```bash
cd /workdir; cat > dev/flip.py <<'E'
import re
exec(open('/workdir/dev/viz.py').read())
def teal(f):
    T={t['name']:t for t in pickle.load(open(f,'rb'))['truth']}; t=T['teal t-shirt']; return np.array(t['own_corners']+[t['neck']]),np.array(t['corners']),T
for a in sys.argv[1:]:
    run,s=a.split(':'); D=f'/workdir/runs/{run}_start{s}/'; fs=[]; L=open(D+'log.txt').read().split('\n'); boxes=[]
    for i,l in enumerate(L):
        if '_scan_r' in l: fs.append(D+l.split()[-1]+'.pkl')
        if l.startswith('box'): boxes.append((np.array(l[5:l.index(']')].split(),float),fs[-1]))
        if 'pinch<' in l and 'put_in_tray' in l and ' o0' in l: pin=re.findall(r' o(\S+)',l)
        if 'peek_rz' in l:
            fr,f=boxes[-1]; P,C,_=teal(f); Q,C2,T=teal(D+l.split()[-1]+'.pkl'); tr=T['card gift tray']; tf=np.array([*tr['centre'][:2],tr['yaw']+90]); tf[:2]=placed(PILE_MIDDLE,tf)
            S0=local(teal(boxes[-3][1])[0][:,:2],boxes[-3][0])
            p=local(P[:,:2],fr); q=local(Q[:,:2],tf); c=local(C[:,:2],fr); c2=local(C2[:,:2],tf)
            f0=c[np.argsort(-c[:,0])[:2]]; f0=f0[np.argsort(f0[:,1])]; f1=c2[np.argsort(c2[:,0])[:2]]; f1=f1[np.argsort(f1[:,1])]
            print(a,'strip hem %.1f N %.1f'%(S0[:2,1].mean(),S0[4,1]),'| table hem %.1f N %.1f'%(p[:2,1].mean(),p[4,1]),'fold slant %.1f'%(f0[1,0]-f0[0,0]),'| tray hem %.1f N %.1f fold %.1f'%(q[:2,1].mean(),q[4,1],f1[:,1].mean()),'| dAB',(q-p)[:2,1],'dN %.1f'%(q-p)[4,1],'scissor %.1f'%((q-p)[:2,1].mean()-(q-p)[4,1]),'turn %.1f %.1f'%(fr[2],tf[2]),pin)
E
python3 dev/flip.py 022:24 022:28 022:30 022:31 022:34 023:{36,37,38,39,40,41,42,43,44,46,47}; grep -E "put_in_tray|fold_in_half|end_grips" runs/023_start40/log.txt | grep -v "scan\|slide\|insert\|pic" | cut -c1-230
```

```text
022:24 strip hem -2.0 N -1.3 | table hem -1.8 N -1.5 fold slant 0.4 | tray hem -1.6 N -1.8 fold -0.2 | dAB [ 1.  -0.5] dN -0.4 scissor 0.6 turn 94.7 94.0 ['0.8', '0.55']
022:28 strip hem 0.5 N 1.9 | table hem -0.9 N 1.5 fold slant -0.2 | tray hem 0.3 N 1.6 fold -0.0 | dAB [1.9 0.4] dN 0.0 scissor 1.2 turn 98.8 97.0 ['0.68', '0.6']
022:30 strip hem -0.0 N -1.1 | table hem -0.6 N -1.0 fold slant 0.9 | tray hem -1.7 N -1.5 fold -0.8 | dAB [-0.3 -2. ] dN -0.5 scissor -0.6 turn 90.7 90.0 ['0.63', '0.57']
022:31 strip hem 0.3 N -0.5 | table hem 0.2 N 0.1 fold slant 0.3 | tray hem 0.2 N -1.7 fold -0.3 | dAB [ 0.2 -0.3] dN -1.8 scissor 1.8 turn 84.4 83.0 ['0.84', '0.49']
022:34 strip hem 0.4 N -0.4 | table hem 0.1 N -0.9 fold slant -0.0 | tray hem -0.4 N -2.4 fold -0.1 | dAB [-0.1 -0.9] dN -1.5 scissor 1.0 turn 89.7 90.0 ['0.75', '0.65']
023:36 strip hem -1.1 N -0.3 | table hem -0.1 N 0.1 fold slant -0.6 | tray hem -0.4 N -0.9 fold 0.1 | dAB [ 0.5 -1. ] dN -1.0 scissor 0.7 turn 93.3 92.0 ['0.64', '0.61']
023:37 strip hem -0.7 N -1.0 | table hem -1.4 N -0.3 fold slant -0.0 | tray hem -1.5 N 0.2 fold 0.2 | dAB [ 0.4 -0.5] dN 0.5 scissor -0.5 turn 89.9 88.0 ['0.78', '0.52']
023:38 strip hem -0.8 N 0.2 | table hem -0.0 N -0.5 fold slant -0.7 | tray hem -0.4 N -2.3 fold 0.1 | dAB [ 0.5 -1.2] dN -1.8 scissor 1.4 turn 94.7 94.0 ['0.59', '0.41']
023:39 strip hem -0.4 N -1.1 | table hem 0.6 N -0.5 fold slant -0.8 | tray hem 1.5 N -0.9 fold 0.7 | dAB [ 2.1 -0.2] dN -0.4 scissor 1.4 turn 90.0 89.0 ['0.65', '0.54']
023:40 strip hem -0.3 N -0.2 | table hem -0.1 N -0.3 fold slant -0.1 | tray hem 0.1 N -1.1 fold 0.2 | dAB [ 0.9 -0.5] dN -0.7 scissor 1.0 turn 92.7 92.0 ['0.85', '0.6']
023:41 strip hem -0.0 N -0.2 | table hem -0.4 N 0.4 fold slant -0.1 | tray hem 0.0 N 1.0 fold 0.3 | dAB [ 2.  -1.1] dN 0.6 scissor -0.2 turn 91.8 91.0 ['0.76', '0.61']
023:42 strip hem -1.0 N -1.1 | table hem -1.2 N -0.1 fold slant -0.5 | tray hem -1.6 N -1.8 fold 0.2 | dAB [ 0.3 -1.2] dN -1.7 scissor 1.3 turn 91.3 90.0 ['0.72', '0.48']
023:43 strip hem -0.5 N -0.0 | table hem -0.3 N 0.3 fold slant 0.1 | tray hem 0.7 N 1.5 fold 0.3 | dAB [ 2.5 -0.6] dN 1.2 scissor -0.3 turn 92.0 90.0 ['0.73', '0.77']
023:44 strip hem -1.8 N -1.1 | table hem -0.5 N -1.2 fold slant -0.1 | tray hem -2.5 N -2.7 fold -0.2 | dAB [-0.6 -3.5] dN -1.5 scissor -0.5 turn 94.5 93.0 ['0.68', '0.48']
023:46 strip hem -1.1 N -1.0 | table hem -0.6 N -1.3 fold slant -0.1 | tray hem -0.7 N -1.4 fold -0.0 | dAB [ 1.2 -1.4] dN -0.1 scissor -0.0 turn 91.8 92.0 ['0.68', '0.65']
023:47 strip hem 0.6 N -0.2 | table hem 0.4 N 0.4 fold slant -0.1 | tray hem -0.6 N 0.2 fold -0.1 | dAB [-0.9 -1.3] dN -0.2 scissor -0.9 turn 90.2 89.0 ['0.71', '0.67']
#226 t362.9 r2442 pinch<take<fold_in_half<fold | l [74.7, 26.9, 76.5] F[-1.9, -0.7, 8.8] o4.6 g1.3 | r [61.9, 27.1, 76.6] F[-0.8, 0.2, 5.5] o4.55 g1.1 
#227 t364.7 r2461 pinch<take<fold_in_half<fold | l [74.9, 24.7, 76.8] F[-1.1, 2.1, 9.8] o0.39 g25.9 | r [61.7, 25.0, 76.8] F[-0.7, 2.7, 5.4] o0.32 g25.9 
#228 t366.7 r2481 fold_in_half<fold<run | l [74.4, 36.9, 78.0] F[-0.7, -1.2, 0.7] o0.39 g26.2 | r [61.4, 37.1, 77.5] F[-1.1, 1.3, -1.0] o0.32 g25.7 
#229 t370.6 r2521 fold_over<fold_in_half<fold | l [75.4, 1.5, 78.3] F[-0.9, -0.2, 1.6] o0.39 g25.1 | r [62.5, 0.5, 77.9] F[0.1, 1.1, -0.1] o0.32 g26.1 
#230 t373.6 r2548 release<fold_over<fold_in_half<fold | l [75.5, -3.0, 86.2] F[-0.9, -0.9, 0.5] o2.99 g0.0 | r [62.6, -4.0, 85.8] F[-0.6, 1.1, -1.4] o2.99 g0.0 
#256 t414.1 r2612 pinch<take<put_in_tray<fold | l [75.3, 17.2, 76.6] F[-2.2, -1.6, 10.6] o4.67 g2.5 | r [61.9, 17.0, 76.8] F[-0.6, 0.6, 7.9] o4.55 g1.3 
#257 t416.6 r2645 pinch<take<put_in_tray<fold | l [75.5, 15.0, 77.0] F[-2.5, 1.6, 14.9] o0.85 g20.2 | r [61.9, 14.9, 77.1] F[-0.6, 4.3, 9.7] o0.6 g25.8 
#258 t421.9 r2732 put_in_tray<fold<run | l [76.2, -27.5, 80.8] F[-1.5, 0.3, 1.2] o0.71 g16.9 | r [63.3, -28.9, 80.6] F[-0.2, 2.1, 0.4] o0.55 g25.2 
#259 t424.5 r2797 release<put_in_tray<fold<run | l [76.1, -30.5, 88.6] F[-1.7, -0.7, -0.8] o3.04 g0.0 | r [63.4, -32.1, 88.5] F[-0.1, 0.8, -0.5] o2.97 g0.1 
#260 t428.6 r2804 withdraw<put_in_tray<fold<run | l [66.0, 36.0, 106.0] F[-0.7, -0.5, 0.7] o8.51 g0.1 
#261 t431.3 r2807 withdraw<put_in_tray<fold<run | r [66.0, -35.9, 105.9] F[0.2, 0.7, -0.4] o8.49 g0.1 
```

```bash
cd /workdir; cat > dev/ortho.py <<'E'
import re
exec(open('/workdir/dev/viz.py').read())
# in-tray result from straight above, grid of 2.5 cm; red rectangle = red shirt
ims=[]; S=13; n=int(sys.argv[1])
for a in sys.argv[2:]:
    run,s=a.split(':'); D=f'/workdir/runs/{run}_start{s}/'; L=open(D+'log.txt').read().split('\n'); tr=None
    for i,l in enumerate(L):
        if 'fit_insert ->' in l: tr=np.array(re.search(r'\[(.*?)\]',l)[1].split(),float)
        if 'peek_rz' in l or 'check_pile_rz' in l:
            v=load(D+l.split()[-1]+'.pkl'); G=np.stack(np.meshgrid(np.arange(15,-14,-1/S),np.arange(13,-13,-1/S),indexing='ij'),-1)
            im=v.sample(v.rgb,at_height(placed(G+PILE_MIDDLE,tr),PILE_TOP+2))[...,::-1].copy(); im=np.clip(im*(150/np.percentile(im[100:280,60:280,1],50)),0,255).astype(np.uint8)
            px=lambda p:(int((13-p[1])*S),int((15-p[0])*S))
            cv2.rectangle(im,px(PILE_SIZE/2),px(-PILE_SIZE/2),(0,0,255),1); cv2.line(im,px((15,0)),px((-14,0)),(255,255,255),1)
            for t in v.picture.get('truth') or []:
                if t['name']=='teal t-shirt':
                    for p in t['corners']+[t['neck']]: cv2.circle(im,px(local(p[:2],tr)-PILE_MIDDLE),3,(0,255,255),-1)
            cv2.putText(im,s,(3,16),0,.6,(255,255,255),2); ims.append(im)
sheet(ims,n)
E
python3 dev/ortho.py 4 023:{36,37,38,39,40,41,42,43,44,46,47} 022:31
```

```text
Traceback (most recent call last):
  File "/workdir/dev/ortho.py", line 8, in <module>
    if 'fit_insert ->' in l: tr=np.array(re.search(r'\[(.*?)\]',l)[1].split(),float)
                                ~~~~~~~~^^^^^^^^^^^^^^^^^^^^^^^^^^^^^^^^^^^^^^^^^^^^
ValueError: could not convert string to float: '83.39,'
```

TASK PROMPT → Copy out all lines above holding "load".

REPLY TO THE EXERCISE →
    T={t['name']:t for t in pickle.load(open(f,'rb'))['truth']}; t=T['teal t-shirt']; return np.array(t['own_corners']+[t['neck']]),np.array(t['corners']),T
            v=load(D+l.split()[-1]+'.pkl'); G=np.stack(np.meshgrid(np.arange(15,-14,-1/S),np.arange(13,-13,-1/S),indexing='ij'),-1)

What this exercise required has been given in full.